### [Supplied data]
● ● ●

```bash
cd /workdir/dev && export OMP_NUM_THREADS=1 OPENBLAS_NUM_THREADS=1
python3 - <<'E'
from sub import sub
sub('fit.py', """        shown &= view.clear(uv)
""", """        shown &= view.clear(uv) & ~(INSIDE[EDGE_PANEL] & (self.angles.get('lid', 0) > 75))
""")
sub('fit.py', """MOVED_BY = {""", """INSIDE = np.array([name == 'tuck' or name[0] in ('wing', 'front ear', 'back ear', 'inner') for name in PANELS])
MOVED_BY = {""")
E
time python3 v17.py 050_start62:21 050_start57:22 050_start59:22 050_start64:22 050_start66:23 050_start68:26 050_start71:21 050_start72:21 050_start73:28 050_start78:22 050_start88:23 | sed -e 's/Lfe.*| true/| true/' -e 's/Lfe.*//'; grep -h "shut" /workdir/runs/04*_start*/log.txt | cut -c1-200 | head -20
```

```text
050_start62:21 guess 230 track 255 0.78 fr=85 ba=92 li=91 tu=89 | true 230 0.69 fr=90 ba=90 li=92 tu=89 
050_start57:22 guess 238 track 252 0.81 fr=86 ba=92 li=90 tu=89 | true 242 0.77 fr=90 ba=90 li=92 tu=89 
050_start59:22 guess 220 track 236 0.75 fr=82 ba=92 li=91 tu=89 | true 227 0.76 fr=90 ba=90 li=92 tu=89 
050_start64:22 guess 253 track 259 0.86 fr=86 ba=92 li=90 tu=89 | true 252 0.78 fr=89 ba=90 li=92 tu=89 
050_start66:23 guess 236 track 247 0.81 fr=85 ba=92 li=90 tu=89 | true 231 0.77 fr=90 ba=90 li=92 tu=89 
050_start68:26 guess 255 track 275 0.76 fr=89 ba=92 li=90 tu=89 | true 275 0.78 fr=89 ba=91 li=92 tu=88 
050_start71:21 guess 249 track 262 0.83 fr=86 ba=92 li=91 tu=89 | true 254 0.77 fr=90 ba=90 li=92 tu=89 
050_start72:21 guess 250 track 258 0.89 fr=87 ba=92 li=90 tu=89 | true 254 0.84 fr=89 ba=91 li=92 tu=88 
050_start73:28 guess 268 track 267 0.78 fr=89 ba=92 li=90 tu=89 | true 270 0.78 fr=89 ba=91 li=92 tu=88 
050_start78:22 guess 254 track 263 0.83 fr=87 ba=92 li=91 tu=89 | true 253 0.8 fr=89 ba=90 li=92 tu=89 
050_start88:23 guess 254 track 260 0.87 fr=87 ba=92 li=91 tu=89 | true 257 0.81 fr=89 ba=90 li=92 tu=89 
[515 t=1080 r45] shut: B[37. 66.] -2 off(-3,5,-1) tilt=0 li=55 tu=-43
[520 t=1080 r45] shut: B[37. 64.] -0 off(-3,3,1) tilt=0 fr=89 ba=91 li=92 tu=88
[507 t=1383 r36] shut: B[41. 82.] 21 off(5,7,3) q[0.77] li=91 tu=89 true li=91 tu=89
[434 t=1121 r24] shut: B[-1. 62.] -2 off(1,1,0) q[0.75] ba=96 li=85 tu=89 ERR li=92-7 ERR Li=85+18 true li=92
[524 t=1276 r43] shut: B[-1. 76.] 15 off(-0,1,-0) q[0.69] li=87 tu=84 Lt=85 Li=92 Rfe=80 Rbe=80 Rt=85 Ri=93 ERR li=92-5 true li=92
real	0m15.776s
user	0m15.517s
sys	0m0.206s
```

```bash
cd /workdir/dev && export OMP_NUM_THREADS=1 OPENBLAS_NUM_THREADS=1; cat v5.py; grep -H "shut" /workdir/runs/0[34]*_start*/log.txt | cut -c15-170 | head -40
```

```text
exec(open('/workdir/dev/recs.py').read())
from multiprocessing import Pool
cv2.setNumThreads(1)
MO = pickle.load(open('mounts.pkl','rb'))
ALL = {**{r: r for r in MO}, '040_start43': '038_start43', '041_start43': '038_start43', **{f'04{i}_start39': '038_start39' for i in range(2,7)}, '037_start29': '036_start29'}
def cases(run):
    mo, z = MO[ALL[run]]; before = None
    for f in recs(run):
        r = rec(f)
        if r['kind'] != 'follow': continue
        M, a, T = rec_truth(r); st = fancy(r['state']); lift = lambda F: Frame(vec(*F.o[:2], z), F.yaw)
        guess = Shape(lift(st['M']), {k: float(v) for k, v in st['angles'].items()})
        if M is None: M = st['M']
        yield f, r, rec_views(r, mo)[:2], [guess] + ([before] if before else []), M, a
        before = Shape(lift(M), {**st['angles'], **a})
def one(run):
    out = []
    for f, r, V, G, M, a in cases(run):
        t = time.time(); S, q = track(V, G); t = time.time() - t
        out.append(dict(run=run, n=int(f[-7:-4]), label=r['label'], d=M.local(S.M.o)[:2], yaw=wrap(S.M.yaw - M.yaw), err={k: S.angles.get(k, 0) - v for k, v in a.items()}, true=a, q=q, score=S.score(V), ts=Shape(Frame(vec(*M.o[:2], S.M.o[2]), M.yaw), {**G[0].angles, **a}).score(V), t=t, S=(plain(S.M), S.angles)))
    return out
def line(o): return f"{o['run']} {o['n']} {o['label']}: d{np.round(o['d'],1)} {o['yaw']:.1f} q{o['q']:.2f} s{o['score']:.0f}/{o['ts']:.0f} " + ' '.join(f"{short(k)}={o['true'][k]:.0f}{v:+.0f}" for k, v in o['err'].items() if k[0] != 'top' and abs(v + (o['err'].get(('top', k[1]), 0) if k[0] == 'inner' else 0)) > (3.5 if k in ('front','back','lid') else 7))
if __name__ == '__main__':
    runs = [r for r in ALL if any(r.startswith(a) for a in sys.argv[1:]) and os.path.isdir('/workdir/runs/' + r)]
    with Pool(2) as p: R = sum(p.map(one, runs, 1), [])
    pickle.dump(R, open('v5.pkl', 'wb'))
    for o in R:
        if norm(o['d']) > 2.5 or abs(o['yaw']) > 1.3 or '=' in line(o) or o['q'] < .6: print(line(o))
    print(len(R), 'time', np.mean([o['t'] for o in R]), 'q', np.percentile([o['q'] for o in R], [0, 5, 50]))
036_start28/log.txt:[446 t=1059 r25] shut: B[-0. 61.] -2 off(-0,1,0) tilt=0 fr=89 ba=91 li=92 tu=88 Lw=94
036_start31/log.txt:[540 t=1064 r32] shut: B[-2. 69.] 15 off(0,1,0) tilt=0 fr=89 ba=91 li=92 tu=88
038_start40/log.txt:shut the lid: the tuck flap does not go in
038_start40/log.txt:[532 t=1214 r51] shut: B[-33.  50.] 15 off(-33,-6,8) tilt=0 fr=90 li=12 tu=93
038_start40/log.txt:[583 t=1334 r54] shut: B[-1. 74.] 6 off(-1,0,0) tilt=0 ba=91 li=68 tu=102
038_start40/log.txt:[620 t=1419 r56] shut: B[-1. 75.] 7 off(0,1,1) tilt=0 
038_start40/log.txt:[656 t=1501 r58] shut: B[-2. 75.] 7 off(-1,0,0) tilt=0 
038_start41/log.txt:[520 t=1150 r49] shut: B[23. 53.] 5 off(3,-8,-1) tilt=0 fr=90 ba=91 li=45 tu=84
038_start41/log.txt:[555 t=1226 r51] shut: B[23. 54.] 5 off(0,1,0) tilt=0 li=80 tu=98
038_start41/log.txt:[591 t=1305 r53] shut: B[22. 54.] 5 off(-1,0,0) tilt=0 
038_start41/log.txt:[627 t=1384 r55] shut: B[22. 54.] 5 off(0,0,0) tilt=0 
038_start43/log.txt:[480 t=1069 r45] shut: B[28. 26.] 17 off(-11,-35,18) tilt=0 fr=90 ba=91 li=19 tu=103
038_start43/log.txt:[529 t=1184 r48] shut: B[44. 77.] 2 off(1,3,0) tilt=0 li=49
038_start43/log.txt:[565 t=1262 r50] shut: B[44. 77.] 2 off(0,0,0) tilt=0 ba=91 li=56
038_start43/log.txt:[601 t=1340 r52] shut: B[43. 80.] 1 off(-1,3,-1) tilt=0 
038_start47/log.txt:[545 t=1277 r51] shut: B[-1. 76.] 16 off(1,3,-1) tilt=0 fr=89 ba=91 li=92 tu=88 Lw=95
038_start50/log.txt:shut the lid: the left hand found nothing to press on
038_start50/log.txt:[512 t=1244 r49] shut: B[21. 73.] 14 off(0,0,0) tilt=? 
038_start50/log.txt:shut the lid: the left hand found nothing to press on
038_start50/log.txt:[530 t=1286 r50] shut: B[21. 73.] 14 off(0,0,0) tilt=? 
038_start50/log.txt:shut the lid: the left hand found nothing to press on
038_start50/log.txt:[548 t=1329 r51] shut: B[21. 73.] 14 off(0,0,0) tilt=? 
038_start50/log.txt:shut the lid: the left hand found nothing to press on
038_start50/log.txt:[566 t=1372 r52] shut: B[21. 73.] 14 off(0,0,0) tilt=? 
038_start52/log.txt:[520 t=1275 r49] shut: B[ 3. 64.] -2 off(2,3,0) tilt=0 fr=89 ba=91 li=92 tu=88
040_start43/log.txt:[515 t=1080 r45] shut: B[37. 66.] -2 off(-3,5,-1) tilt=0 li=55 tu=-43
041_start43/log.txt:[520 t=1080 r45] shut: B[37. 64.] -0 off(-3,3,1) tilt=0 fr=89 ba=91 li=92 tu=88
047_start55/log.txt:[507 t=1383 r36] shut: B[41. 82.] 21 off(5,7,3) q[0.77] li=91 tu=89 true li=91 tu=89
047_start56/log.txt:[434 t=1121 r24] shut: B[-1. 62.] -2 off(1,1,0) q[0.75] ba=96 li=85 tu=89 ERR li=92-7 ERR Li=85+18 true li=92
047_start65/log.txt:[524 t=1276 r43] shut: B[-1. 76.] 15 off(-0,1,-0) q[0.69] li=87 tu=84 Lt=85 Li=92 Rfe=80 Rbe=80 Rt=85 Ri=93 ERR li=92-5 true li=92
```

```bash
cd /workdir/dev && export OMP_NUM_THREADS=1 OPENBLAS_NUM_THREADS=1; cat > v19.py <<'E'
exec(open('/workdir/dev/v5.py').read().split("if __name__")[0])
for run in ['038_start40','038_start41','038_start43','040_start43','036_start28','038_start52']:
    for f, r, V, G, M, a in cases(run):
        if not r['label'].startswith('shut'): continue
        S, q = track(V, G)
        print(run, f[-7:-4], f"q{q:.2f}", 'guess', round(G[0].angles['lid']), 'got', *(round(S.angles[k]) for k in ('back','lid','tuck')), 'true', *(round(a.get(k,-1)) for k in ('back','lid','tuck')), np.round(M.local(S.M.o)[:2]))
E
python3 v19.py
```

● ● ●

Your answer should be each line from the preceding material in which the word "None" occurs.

    mo, z = MO[ALL[run]]; before = None
        if M is None: M = st['M']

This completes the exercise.